Maligno

Crítica de Emiliano Fernández - Metacultura

Erradicando el cáncer

Maligno (Malignant, 2021), el regreso de James Wan a la dirección de películas de terror, resulta una sorpresa porque en una época en la que prácticamente todo el mundo -incluido él mismo- se dedica a franquicias y remakes, el australiano de ascendencia malaya vuelve a demostrar que por lo menos en lo que atañe a su faceta de realizador aún busca abrir el terreno en términos artísticos y probar formatos hasta este momento no trabajados por el señor. Dicho de otro modo, Wan puede entretenerse en su rol de productor con cuatro sagas muy redituables en simultáneo, hablamos de los superhéroes de DC en línea con Aquaman (2018) y las series de epopeyas del espanto desencadenadas por El Juego del Miedo (Saw, 2004), La Noche del Demonio (Insidious, 2010) y El Conjuro (The Conjuring, 2013), sin embargo Maligno no tiene nada que ver ni con el porno de torturas de El Juego del Miedo ni con el suspenso y los fantasmas escurridizos y persistentes de La Noche del Demonio, El Conjuro y Silencio de Muerte (Dead Silence, 2007) ni mucho menos con el esquema del film noir de vigilantes suburbanos símil Sentencia de Muerte (Death Sentence, 2007), planteo que implica que el cineasta en esencia se caga en sus fans bobalicones mainstream que lo relacionan con espectros elegantes y ahora apuesta a encontrar un nuevo público de muy distinta envergadura porque el opus que nos ocupa es por lejos su propuesta más trash y desatada, algo rarísimo viniendo de un tanque financiado por la Warner Bros., un estudio al que definitivamente le debe haber vendido el proyecto como un slasher sobrenatural clásico aunque el producto resultante en sí cae en todas aquellas gloriosas exageraciones de la Clase B de los 80 y 90 en materia de un asesino descabellado y monstruoso, un misterio delirante de fondo, una protagonista anodina, mucho gore extasiado, escenas pirotécnicas y diversos personajes secundarios bastante más interesantes o coloridos que los principales.

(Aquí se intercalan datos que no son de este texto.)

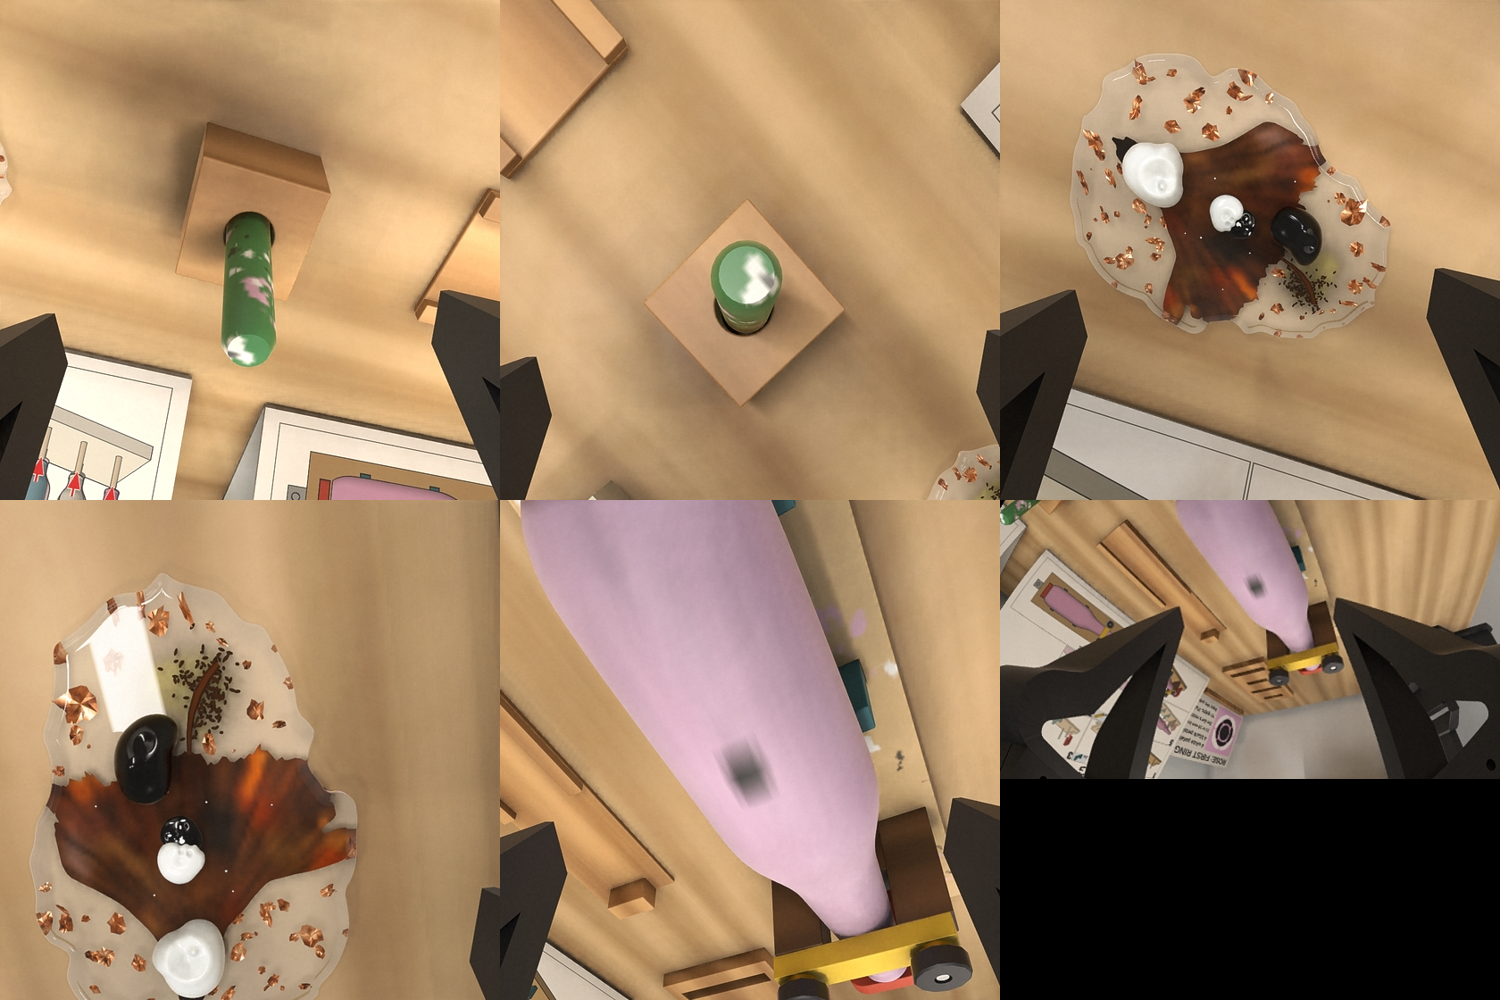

El guión de Akela Cooper, a partir de una historia de Cooper, Wan e Ingrid Bisu, comienza con un prólogo en 1993 situado en el Hospital de Investigación Simion, donde la Doctora Florence Weaver (Jacqueline McKenzie), médica especializada en cirugía reconstructiva infantil, debe detener con un dardo tranquilizante la furia homicida de un tal Gabriel que se cargó a buena parte de los ayudantes de la matasanos, un sujeto deforme con una enorme fuerza, la destreza de controlar la electricidad y hasta la capacidad de transmitir sus ideas a través de la radio. El salto al presente nos lleva a conocer a Madison Mitchell (Annabelle Wallis), embarazada que arrastra una racha negativa de tres abortos espontáneos a lo largo de dos años y por ello tiene una relación conflictiva con su violento esposo, Derek Mitchell (Jake Abel), quien en un episodio de cólera empuja su cabeza contra una pared. Derek pronto termina asesinado por una fuerza misteriosa en un ataque hogareño que desencadena una serie de homicidios de médicos que trataron a Gabriel, como Weaver y sus colegas Victor Fields (Christian Clemenson) y John Gregory (Amir AboulEla), lo que provoca la investigación de dos detectives, Kekoa Shaw (George Young) y Regina Moss (Michole Briana White), quienes desde ya no le creen a Madison cuando afirma tener una conexión psíquica con el psicópata que la lleva a vivenciar en primer plano los homicidios, casi todos cometidos con una daga dorada que el muy atlético Gabriel construye a partir de uno de los trofeos de Weaver. Ayudada por su hermana, Sydney (Maddie Hasson), y su madre, Jeanne (Susanna Thompson), Madison descubre que bloqueó el recuerdo del chiflado durante su vida adulta pero hablaba muy seguido con él cuando niña porque es su hermano biológico, señor que tiene secuestrada en el altillo de la casa de Madison a la madre de ambos, Serena May (Jean Louisa Kelly), guía turística de la Seattle olvidada después del incendio de 1889.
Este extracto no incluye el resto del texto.